El narrador creador en Los adioses de Juan Carlos
Onetti:
El siguiente análisis de la nouvelle de Juan Carlos
Onetti, Los adioses, está encarado en
el trabajo de caracterización de los personajes y los procesos constructivos
del relato, tomando como punto convergente y creador al narrador que, como
plantea José Luis Coy, en Notas para una
revalorización de Juan Carlos Onetti: “Los adioses”, sale de la típica pasividad
del testigo para pasar a un rol activo en el relato. Finalmente, se trabajará a
los que ayudan a construir la historia y a los que parecen protagonizarla, un
triángulo: hombre-mujer-muchacha. Pero antes, se citará el argumento,
desarrollado por Coy, para quien no haya leído el texto:
“La “historia”
de Los Adioses, de Juan Carlos Onetti, es muy sencilla: un ex jugador de
baloncesto, enfermo de tuberculosis, llega a un pueblo, en el que hay un
sanatorio y dos hoteles para enfermos. Hay también un almacén, que hace las
veces de estafeta de correos, bar y tienda en la que se puede comprar desde alpargatas
hasta embutidos. Ese enfermo, cuyo nombre no se llega a saber, empieza su vida
en el pueblo, pero manteniéndose alejado de todos. Su vida gira alrededor de
las cartas que recibe y de las que él va enviando. Al poco tiempo de estar en
el pueblo, una mujer viene a visitarlo y pasa con él varios días en el hotel viejo, en el que el enfermo está
viviendo. En la víspera del año recibe otra visita: una muchacha joven, que
pasa una semana con él, hasta el día de Reyes; pero esta vez no viven en el
hotel, sino en una pequeña casa en la ladera de la montaña, que él había alquilado
antes. La gente del pueblo piensa –que las dos mujeres son amantes del hombre,
o que la mujer es su esposa y la muchacha su amante. Un día, cuando está
terminando el carnaval, vuelve a presentarse en el pueblo la mujer, esta vez
acompañada por un niño de pocos años. Al día siguiente llega la muchacha. Por
fin, la mujer y el niño se marchan y el hombre y la muchacha se van a vivir al
hotelito de la ladera de la montaña. Pasan allí una temporada, hasta que se van
al sanatorio. Algo más tarde, un buen día encuentran, en la casita, el cuerpo
del hombre que se ha matado de un tiro.”
Este resumen de Los
adioses permite iniciar un recorrido por el texto, bastante objetivo, no
como el que hace el narrador, como plantea Coy en su texto, el personaje principal:
el almacenero. El relato es presentado por este, hombre aburrido, recuperado de tuberculosis hace doce
años atrás, que encuentra, gracias a la irrupción de un otro[1],
un extraño, la excusa para narrar y desplegar su maquinaria creativa. Desde su
focalización interna cuenta la historia de esos tres personajes a los cuales
imagina, fabula y utiliza como entretenimiento. Desde su mostrador observa y
vigila. Testigo subjetivo y activo, cataliza[2]

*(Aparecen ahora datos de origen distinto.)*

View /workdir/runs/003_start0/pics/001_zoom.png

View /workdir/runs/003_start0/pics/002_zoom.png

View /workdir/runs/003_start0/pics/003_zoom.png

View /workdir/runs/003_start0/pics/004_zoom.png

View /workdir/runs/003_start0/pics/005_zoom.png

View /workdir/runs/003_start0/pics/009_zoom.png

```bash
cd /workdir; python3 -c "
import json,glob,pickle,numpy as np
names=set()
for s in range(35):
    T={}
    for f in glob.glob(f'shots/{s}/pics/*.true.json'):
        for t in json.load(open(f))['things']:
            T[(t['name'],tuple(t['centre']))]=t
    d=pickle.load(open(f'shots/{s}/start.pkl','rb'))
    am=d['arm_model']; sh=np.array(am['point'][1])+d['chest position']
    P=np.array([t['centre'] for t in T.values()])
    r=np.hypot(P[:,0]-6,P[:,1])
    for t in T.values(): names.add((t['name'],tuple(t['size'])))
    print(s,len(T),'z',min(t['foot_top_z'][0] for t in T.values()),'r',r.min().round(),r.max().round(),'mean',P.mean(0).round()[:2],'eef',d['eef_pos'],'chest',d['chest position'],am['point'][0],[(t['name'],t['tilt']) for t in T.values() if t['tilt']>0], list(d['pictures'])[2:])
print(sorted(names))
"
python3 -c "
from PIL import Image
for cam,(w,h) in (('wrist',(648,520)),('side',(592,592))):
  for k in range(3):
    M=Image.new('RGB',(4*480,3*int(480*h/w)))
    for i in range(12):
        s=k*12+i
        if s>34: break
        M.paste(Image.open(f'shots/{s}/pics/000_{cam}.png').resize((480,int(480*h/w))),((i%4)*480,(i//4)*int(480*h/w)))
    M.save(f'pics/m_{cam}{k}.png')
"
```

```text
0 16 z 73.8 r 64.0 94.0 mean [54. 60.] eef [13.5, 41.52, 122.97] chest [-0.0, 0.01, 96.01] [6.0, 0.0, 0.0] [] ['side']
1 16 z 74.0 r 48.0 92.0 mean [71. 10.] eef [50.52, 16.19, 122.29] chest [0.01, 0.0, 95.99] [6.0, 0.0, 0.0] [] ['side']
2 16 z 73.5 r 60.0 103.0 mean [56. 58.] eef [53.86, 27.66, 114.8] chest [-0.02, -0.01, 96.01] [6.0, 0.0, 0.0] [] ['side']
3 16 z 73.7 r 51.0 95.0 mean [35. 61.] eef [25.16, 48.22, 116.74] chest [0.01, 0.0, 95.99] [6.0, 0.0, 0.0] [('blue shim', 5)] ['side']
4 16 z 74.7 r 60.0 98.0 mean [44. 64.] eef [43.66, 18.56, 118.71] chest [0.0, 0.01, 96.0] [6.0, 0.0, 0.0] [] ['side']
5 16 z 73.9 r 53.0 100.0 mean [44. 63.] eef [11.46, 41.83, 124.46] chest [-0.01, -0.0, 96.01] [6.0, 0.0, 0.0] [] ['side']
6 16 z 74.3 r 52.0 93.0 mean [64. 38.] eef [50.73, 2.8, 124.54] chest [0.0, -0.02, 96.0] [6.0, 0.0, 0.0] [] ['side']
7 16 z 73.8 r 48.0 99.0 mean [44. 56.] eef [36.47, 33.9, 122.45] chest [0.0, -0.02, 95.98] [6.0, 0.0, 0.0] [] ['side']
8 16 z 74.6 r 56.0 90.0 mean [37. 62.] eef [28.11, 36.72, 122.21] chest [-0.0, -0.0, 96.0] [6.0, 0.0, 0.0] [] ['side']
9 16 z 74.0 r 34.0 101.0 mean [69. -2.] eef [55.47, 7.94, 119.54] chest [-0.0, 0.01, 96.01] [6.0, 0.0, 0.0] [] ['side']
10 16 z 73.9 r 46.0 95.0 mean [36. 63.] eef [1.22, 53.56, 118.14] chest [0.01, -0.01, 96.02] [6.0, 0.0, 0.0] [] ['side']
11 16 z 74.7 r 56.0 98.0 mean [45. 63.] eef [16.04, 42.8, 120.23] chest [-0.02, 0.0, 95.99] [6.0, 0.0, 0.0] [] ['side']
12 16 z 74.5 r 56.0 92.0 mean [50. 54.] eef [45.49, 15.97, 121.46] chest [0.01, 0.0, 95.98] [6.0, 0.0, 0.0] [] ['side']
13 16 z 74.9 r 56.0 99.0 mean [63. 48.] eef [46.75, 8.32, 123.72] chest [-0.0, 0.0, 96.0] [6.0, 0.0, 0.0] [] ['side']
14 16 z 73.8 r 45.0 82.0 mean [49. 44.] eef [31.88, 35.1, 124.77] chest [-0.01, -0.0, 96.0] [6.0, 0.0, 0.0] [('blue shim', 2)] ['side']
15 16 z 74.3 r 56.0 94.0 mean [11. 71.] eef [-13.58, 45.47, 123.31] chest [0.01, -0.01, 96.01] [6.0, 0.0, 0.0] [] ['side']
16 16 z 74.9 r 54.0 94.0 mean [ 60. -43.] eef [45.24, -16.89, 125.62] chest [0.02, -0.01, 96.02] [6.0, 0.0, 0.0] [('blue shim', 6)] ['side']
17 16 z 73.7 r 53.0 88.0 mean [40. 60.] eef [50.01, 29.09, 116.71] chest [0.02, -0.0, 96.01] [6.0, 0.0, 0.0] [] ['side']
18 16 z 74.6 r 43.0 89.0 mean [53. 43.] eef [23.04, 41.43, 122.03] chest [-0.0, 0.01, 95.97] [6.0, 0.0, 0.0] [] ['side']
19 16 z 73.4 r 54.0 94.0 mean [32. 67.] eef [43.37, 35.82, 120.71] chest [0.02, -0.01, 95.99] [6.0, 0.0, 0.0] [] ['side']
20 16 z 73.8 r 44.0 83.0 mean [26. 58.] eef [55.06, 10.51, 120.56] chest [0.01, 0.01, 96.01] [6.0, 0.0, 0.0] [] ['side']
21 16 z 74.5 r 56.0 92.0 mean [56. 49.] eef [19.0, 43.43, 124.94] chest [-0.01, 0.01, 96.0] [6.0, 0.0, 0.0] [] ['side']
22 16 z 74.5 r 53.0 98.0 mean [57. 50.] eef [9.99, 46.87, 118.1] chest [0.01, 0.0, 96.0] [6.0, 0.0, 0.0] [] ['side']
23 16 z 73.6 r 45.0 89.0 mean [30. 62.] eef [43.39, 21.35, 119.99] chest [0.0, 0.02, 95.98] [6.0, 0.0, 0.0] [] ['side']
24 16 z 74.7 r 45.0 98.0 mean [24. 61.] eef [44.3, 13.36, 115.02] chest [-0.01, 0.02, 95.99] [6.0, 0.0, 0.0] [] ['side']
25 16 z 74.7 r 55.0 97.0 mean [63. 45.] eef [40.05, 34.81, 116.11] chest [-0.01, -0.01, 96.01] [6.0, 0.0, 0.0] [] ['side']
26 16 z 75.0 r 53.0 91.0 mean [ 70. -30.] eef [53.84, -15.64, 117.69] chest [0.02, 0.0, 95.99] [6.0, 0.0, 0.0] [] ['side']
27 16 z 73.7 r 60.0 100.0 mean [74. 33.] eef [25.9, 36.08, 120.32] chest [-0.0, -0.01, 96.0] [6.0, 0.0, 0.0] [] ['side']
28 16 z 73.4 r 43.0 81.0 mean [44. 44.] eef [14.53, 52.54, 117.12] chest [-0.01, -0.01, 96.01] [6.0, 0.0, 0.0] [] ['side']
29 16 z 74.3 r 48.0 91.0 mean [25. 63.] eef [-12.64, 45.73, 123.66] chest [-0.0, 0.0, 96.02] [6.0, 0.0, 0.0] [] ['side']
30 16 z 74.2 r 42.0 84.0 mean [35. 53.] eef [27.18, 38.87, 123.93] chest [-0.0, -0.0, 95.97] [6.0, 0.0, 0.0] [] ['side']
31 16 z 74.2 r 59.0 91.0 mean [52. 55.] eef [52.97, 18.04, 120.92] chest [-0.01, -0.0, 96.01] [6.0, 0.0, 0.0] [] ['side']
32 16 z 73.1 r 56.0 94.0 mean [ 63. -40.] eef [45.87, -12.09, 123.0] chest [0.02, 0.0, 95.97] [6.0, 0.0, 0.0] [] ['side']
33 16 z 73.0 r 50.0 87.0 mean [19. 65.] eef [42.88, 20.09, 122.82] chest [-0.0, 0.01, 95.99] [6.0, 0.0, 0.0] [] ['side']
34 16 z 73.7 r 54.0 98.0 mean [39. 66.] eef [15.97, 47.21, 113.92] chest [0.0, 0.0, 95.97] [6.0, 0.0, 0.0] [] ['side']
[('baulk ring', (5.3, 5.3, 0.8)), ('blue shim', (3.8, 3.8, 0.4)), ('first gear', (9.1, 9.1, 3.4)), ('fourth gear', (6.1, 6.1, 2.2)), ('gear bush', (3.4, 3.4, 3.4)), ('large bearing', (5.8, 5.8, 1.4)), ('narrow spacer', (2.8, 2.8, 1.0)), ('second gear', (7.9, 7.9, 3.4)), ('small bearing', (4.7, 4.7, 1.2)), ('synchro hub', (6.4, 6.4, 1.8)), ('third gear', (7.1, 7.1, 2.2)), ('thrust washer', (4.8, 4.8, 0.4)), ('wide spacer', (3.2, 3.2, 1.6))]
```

el relato a través de una omnisciencia camuflada e influye sobre el lector en
la recepción de cada personaje, produciendo la misma confusión, el mismo error
ante los chismes y la imaginación del almacenero sobre la relación del supuesto
triángulo amoroso: hombre-mujer-muchacha: “Quisiera
no haber visto del hombre, la primera vez que entró en el almacén, nada más que
las manos, lentas, intimidadas y torpe, moviéndose sin fe, largas y todavía sin
tostar, disculpándose por su actuación desinteresada (…) (p. 1)”; “imaginé al
hombre subiendo la sierra para interrumpir la siesta de Andrade, metiendo su
cuerpo largo y perezoso —como un contrasentido, casi como una profanación— en
la sombra del negocio de remates y comisiones, interesándose en oportunidades,
precios y detalles de construcción con su voz baja e inflexible (p. 5)”; “(…)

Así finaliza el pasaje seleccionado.